Leer es una forma de vida que requiere soltura en la manipulación de los soportes de lectura, seguridad en el planteamiento de las cuestiones y en la apropiación de los componentes del entorno de lectura: lugares (bibliotecas públicas, escolares, especializadas, y librerías), objetos específicos en cualquier soporte (periódicos y revistas, diccionarios, anuarios, libros diversos...) o bien situaciones vivenciales (rótulos de señalización, instrucciones de los aparatos, etiquetas de los productos de consumo corriente en casa...).
En el informe de la UNESCO: La educación encierra un tesoro, [ 2 ] se invita a los gobiernos a tomar medidas educativas para evitar que en el siglo xxi se incrementen todavía más las desigualdades sociales: «No albergamos ninguna duda de que la capacidad de los individuos para acceder y tratar la información será determinante para su integración en el mundo laboral y también en su entorno social y cultural».
La auténtica democratización de la lectura se basa en que todos los ciudadanos tengan la posibilidad de acceder libremente a la pluralidad de registros que supone adquirir la experiencia plena de la lectura: acceso al saber, conocimiento del lenguaje y construcción del propio yo.
Acceso al saber mediante la lectura funcional —mezcla de los aprendizajes funcionales de la vida cotidiana y de los aprendizajes motivados por la curiosidad personal—, que sirve de apoyo en la trayectoria formativa de cada individuo y le permite construir un capital cultural que, en el futuro, le dotará de unas habilidades que le permitirán el acceso a un puesto de trabajo más cualificado, a mantener el dominio sobre una sociedad que cambia de forma constante, a abordar la información con un sentido más crítico, a no estar al margen, a comprender el mundo y a sentirse partícipe de él. Conocer más el lenguaje para usarlo mejor.

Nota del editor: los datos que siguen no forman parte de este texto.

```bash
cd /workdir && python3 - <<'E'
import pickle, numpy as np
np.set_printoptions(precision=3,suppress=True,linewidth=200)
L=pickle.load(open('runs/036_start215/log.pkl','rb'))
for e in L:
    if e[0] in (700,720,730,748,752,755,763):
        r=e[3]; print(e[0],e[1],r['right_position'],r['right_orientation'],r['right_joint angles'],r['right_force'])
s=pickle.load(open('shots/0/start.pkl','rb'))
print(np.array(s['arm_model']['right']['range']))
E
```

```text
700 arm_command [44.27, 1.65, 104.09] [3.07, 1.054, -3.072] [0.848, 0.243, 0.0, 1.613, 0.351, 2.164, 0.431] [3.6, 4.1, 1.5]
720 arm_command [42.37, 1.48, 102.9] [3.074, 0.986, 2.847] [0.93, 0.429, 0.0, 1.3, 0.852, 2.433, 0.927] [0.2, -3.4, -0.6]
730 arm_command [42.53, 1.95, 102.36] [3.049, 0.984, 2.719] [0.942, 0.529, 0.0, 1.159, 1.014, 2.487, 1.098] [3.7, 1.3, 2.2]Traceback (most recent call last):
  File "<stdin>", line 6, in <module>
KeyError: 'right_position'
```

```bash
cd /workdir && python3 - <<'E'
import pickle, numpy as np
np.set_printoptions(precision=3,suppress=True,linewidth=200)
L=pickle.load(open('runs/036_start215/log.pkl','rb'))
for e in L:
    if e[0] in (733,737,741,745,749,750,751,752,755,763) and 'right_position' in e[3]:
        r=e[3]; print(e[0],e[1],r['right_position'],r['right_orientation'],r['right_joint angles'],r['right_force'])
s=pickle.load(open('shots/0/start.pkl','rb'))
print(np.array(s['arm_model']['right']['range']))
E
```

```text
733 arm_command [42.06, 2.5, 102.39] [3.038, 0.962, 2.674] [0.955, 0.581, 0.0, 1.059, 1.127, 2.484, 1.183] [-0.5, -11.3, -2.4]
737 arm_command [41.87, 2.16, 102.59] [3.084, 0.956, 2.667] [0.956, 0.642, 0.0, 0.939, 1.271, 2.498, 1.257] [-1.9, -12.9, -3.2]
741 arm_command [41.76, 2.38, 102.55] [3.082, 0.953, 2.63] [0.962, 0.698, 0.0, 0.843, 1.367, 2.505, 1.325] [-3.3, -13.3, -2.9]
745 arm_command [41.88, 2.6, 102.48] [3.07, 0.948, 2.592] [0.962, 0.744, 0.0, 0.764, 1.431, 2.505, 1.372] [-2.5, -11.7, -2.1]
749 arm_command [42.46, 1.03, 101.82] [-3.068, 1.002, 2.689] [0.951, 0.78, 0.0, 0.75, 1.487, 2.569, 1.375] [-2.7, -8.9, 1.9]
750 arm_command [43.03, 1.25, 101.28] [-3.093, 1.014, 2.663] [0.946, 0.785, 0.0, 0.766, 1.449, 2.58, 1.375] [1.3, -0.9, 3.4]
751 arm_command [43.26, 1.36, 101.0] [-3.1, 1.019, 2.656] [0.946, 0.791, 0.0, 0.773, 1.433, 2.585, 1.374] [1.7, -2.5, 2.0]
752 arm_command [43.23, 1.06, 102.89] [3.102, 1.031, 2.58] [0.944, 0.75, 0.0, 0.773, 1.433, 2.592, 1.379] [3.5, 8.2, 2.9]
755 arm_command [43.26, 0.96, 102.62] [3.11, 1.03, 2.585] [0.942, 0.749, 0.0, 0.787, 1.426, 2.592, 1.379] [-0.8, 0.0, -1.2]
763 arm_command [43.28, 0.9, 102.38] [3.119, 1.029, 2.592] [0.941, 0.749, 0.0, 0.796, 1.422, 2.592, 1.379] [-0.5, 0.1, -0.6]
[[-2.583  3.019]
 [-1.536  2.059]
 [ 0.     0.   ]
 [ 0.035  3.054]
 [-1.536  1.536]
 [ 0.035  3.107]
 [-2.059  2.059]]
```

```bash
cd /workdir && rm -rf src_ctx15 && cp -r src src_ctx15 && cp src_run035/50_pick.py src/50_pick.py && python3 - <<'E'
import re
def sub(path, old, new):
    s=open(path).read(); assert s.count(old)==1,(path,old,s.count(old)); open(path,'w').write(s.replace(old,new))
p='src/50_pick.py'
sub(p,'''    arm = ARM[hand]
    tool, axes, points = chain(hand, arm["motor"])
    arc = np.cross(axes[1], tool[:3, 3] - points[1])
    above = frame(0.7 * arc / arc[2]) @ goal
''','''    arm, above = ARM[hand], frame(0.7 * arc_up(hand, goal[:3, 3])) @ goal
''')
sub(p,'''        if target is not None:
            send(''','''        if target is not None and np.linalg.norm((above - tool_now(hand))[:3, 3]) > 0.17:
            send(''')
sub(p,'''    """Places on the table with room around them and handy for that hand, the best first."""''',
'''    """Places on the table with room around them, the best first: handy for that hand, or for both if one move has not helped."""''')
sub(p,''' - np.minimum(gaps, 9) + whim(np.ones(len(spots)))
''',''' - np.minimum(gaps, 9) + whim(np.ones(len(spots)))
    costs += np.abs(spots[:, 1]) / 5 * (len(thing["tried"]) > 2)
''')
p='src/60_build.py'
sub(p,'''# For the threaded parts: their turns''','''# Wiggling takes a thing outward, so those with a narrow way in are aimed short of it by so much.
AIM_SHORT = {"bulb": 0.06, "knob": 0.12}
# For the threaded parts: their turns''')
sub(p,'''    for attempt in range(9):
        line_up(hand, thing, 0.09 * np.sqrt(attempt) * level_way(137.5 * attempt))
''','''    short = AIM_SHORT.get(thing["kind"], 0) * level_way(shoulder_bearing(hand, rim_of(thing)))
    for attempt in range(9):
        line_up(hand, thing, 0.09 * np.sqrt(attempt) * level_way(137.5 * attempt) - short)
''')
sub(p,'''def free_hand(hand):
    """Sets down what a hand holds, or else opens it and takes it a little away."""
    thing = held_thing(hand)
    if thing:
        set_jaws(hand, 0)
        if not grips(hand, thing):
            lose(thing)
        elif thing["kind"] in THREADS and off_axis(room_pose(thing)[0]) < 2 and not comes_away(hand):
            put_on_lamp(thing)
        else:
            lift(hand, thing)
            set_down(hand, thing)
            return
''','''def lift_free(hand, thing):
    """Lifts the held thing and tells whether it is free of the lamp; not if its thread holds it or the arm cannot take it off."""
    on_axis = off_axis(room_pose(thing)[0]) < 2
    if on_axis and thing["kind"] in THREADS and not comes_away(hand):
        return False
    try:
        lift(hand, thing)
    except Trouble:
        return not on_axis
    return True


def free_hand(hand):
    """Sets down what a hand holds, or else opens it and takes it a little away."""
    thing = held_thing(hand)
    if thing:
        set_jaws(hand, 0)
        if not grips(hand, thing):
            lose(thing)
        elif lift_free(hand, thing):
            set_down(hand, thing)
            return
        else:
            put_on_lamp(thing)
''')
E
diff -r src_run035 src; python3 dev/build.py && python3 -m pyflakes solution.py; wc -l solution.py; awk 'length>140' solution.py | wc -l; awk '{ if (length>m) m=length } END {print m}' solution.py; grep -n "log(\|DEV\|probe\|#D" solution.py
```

Enriquecer el vocabulario a través de la lectura permite una mayor habilidad en el uso de la lengua y una mayor variedad de registros y recursos lingüísticos para expresarse con más agilidad y riqueza y, por consiguiente, una mayor eficacia para que cada individuo sepa defender con mejores argumentos sus derechos.
La antropóloga francesa Michèle Petit afirma que en la vida del ser humano es determinante el peso de las palabras o el peso de su ausencia: «Cuanto más capaz es uno de nombrar lo que vive, más apto será para vivirlo, y para transformarlo». [ 3 ] Si no somos capaces de dar nombre a lo que vivimos, si no tenemos palabras para pensarnos, sigue diciendo Petit, no nos queda más que la violencia del cuerpo o la expresión de los sentimientos mediante actos violentos.
El descubrimiento de los libros y la literatura
Conocimiento de uno mismo a través de la lectura de placer. Un camino privilegiado, a cualquier edad, para conocernos, dar sentido a la existencia, a la vida, poner voz al sufrimiento y dar forma a los deseos y los sueños. La lectura de placer, desde las primeras edades, debería propiciar la apertura de la imaginación, el lugar de expansión del repertorio de las posibles identificaciones, el lugar donde encontrar las palabras que sirvan para expresar lo más secreto, lo más íntimo de cada individuo. Pero hemos de convenir en que el placer es personal y, por tanto, cuando desarrollamos el gusto por la lectura en los niños, no debemos confundir el placer con la imposición. Hay que permitir que cada niño construya su propio placer porque ha integrado el dominio de la lectura y es capaz de utilizar la lectura y la escritura en cualquier circunstancia.
El escritor Emili Teixidor afirma que «el placer de la lectura sólo se produce cuando el acto de leer se convierte en una creación, en un acto productivo, cuando el libro sabe poner en juego las facultades del lector. Los mejores libros son los que dan al lector suficiente espacio para rehacer el texto a medida que lo está leyendo». [ 4 ]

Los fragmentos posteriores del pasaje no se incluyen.